O deputado federal Zé Trovão deve assumir a relatoria da Medida Provisória 1.343/2026, conhecida como “MP dos Caminhoneiros”, na Câmara dos Deputados. A indicação será feita pelo presidente da Casa, Hugo Motta, e foi bem recebida por parlamentares ligados ao setor de transporte.
A proposta, editada pelo governo federal, tem como principal objetivo reforçar a obrigatoriedade do cumprimento do piso mínimo do frete rodoviário em todo o país. A medida surge em resposta à pressão de caminhoneiros diante da alta no preço do diesel e do risco de uma nova paralisação nacional.
“MP busca garantir frete mínimo e evitar nova greve de caminhoneiros”

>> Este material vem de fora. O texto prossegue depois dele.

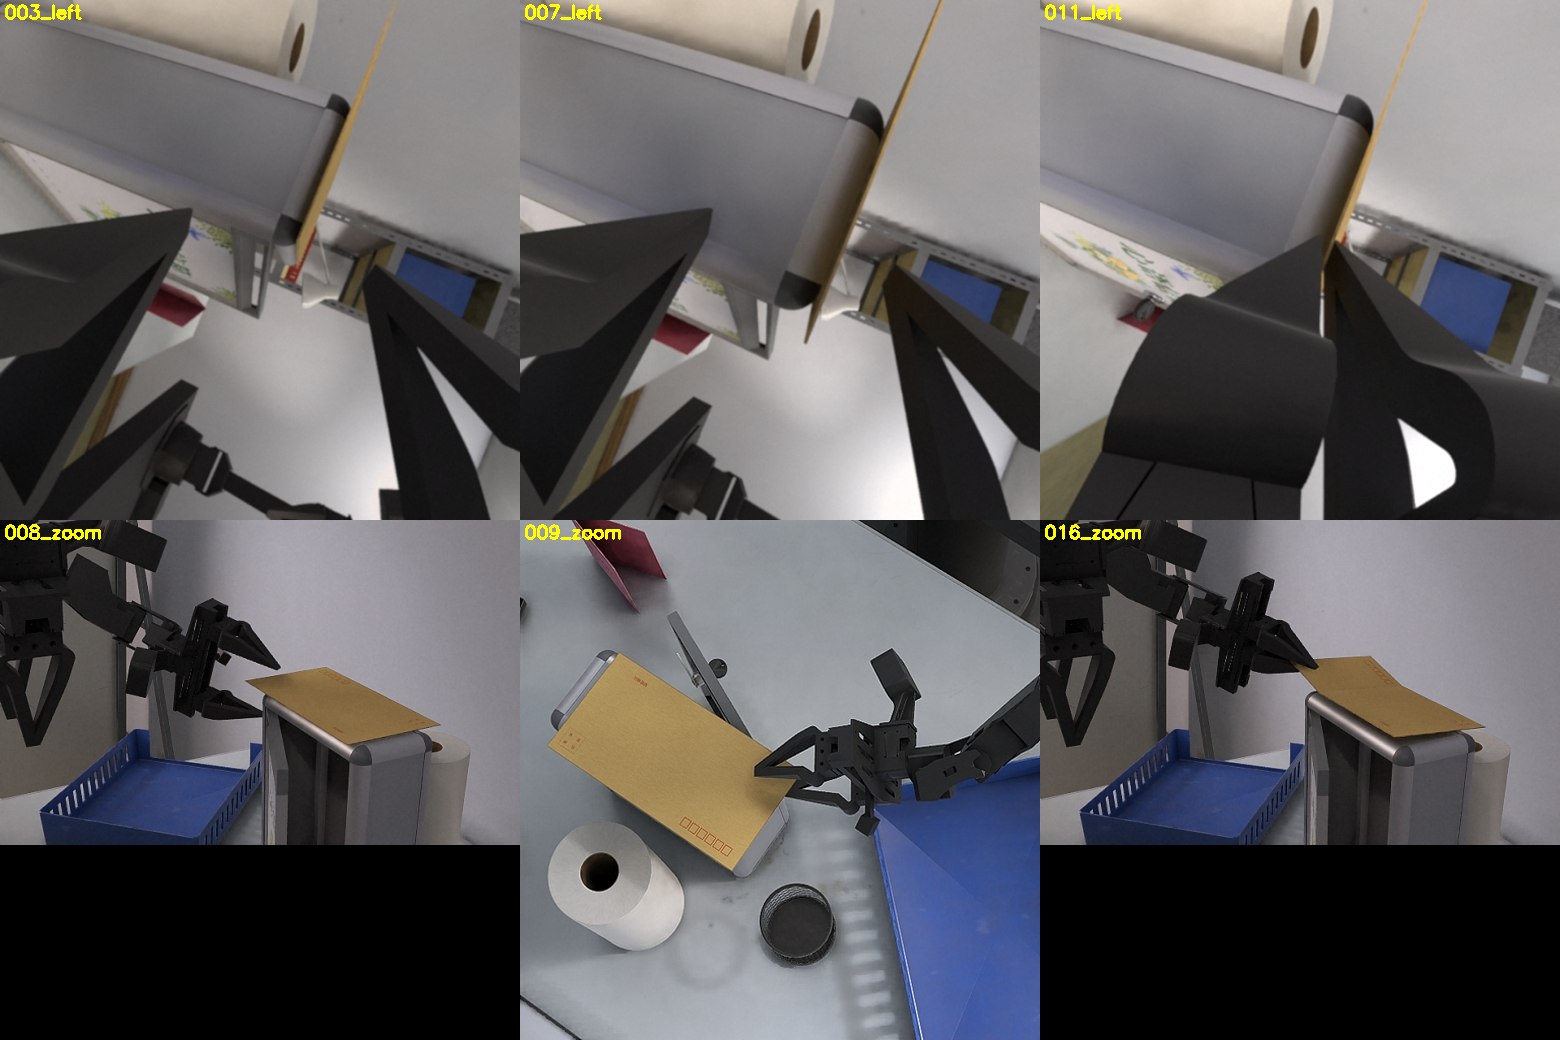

O texto foi publicado em março no Diário Oficial da União após negociações com representantes da categoria. A iniciativa tenta dar mais segurança aos transportadores autônomos e empresas, além de ampliar a fiscalização sobre os contratos de frete.
Entre os principais pontos da MP está a exigência de registro de todas as operações por meio do Código Identificador da Operação de Transporte (CIOT). O sistema permitirá à Agência Nacional de Transportes Terrestres monitorar os valores pagos e identificar irregularidades, especialmente casos de pagamento abaixo do piso mínimo.
“Empresas podem ser multadas em até R$ 10 milhões por descumprimento”
A proposta também endurece as punições para quem descumprir as regras. Transportadoras podem ter o registro suspenso ou até mesmo a autorização de funcionamento cancelada por até dois anos, em casos considerados graves. Já os contratantes estarão sujeitos a multas que variam de R$ 1 milhão a R$ 10 milhões por operação irregular.
Outro avanço previsto é a integração de dados entre a ANTT, a Receita Federal e os fiscos estaduais e municipais, ampliando o controle e a transparência das operações de transporte de cargas no Brasil.
IMPACTOS PARA MINAS GERAIS
Em Minas Gerais, estado com forte presença do transporte rodoviário de cargas — especialmente nas regiões industriais e mineradoras —, a medida pode impactar diretamente o custo logístico e a dinâmica do setor. O estado é estratégico para o escoamento de produção agrícola e mineral, além de concentrar importantes rodovias federais.
Especialistas avaliam que o reforço na fiscalização do frete pode trazer mais previsibilidade para caminhoneiros autônomos, mas também pode elevar custos para empresas que dependem do transporte rodoviário.